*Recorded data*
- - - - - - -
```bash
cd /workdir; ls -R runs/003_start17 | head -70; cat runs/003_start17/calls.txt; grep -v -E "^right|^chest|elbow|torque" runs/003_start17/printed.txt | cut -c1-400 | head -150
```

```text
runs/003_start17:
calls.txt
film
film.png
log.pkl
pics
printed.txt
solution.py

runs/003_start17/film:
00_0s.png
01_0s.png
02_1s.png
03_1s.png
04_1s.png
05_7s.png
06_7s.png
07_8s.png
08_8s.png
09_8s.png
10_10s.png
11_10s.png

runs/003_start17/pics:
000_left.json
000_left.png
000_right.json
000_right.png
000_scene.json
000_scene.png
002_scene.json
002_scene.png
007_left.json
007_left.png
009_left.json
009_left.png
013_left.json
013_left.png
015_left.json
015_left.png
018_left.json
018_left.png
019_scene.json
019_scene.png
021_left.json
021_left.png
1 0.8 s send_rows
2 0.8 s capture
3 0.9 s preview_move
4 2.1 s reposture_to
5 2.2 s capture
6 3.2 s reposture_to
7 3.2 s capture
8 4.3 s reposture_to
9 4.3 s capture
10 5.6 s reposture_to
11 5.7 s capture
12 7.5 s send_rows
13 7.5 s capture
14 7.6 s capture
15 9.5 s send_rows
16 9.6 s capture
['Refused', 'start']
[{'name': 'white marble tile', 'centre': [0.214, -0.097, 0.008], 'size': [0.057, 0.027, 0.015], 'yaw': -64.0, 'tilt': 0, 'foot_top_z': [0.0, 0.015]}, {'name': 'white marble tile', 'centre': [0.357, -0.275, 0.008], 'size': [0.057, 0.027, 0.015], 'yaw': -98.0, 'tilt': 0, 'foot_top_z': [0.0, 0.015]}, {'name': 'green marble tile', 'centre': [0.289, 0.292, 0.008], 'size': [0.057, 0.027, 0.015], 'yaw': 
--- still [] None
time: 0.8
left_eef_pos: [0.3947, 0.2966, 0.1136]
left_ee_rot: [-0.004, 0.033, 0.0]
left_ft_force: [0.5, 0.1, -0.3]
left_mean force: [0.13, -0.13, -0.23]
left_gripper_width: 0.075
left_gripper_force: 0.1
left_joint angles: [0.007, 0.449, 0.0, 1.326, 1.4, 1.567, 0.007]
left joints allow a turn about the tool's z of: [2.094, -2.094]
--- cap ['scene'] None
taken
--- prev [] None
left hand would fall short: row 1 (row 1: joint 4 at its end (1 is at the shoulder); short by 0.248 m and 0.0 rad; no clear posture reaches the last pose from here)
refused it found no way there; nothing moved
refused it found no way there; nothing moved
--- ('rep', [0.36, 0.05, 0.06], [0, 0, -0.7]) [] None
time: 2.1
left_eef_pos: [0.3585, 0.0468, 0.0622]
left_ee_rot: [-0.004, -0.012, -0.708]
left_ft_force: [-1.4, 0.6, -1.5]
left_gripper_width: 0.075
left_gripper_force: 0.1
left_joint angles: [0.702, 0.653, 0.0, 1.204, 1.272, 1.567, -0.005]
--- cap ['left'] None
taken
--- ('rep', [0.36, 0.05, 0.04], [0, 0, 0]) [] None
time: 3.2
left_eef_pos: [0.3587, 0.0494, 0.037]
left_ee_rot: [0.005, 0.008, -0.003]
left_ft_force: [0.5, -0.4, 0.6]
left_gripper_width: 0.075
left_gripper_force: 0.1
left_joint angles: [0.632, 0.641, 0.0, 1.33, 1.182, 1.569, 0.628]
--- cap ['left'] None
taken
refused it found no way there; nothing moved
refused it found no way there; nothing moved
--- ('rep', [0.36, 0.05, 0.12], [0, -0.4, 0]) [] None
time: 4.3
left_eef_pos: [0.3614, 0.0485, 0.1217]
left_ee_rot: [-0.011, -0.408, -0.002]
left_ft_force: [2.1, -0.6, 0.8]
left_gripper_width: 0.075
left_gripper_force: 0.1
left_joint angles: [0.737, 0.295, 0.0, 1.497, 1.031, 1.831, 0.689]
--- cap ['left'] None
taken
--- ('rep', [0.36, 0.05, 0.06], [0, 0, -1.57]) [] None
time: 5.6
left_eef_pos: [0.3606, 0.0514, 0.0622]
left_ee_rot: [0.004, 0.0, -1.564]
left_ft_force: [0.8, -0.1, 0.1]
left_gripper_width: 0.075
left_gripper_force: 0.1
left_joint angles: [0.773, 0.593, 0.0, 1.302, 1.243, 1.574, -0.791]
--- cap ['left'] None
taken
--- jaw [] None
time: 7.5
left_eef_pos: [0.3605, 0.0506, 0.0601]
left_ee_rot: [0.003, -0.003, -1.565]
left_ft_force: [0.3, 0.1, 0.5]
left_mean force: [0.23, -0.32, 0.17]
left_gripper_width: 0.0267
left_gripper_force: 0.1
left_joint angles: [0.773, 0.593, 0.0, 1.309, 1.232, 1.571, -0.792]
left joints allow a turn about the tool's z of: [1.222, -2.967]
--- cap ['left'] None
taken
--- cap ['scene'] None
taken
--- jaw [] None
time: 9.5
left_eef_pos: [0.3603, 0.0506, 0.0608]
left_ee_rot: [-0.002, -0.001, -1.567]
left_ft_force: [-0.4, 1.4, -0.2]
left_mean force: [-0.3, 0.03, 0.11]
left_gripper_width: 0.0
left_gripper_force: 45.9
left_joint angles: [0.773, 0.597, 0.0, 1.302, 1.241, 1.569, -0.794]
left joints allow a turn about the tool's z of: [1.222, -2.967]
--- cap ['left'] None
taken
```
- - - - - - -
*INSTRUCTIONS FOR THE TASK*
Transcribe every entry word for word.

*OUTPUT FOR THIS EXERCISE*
```bash
cd /workdir; ls -R runs/003_start17 | head -70; cat runs/003_start17/calls.txt; grep -v -E "^right|^chest|elbow|torque" runs/003_start17/printed.txt | cut -c1-400 | head -150
```

```text
runs/003_start17:
calls.txt
film
film.png
log.pkl
pics
printed.txt
solution.py

runs/003_start17/film:
00_0s.png
01_0s.png
02_1s.png
03_1s.png
04_1s.png
05_7s.png
06_7s.png
07_8s.png
08_8s.png
09_8s.png
10_10s.png
11_10s.png

runs/003_start17/pics:
000_left.json
000_left.png
000_right.json
000_right.png
000_scene.json
000_scene.png
002_scene.json
002_scene.png
007_left.json
007_left.png
009_left.json
009_left.png
013_left.json
013_left.png
015_left.json
015_left.png
018_left.json
018_left.png
019_scene.json
019_scene.png
021_left.json
021_left.png
1 0.8 s send_rows
2 0.8 s capture
3 0.9 s preview_move
4 2.1 s reposture_to
5 2.2 s capture
6 3.2 s reposture_to
7 3.2 s capture
8 4.3 s reposture_to
9 4.3 s capture
10 5.6 s reposture_to
11 5.7 s capture
12 7.5 s send_rows
13 7.5 s capture
14 7.6 s capture
15 9.5 s send_rows
16 9.6 s capture
['Refused', 'start']
[{'name': 'white marble tile', 'centre': [0.214, -0.097, 0.008], 'size': [0.057, 0.027, 0.015], 'yaw': -64.0, 'tilt': 0, 'foot_top_z': [0.0, 0.015]}, {'name': 'white marble tile', 'centre': [0.357, -0.275, 0.008], 'size': [0.057, 0.027, 0.015], 'yaw': -98.0, 'tilt': 0, 'foot_top_z': [0.0, 0.015]}, {'name': 'green marble tile', 'centre': [0.289, 0.292, 0.008], 'size': [0.057, 0.027, 0.015], 'yaw': 
--- still [] None
time: 0.8
left_eef_pos: [0.3947, 0.2966, 0.1136]
left_ee_rot: [-0.004, 0.033, 0.0]
left_ft_force: [0.5, 0.1, -0.3]
left_mean force: [0.13, -0.13, -0.23]
left_gripper_width: 0.075
left_gripper_force: 0.1
left_joint angles: [0.007, 0.449, 0.0, 1.326, 1.4, 1.567, 0.007]
left joints allow a turn about the tool's z of: [2.094, -2.094]
--- cap ['scene'] None
taken
--- prev [] None
left hand would fall short: row 1 (row 1: joint 4 at its end (1 is at the shoulder); short by 0.248 m and 0.0 rad; no clear posture reaches the last pose from here)
refused it found no way there; nothing moved
refused it found no way there; nothing moved
--- ('rep', [0.36, 0.05, 0.06], [0, 0, -0.7]) [] None
time: 2.1
left_eef_pos: [0.3585, 0.0468, 0.0622]
left_ee_rot: [-0.004, -0.012, -0.708]
left_ft_force: [-1.4, 0.6, -1.5]
left_gripper_width: 0.075
left_gripper_force: 0.1
left_joint angles: [0.702, 0.653, 0.0, 1.204, 1.272, 1.567, -0.005]
--- cap ['left'] None
taken
--- ('rep', [0.36, 0.05, 0.04], [0, 0, 0]) [] None
time: 3.2
left_eef_pos: [0.3587, 0.0494, 0.037]
left_ee_rot: [0.005, 0.008, -0.003]
left_ft_force: [0.5, -0.4, 0.6]
left_gripper_width: 0.075
left_gripper_force: 0.1
left_joint angles: [0.632, 0.641, 0.0, 1.33, 1.182, 1.569, 0.628]
--- cap ['left'] None
taken
refused it found no way there; nothing moved
refused it found no way there; nothing moved
--- ('rep', [0.36, 0.05, 0.12], [0, -0.4, 0]) [] None
time: 4.3
left_eef_pos: [0.3614, 0.0485, 0.1217]
left_ee_rot: [-0.011, -0.408, -0.002]
left_ft_force: [2.1, -0.6, 0.8]
left_gripper_width: 0.075
left_gripper_force: 0.1
left_joint angles: [0.737, 0.295, 0.0, 1.497, 1.031, 1.831, 0.689]
--- cap ['left'] None
taken
--- ('rep', [0.36, 0.05, 0.06], [0, 0, -1.57]) [] None
time: 5.6
left_eef_pos: [0.3606, 0.0514, 0.0622]
left_ee_rot: [0.004, 0.0, -1.564]
left_ft_force: [0.8, -0.1, 0.1]
left_gripper_width: 0.075
left_gripper_force: 0.1
left_joint angles: [0.773, 0.593, 0.0, 1.302, 1.243, 1.574, -0.791]
--- cap ['left'] None
taken
--- jaw [] None
time: 7.5
left_eef_pos: [0.3605, 0.0506, 0.0601]
left_ee_rot: [0.003, -0.003, -1.565]
left_ft_force: [0.3, 0.1, 0.5]
left_mean force: [0.23, -0.32, 0.17]
left_gripper_width: 0.0267
left_gripper_force: 0.1
left_joint angles: [0.773, 0.593, 0.0, 1.309, 1.232, 1.571, -0.792]
left joints allow a turn about the tool's z of: [1.222, -2.967]
--- cap ['left'] None
taken
--- cap ['scene'] None
taken
--- jaw [] None
time: 9.5
left_eef_pos: [0.3603, 0.0506, 0.0608]
left_ee_rot: [-0.002, -0.001, -1.567]
left_ft_force: [-0.4, 1.4, -0.2]
left_mean force: [-0.3, 0.03, 0.11]
left_gripper_width: 0.0
left_gripper_force: 45.9
left_joint angles: [0.773, 0.597, 0.0, 1.302, 1.241, 1.569, -0.794]
left joints allow a turn about the tool's z of: [1.222, -2.967]
--- cap ['left'] None
taken
```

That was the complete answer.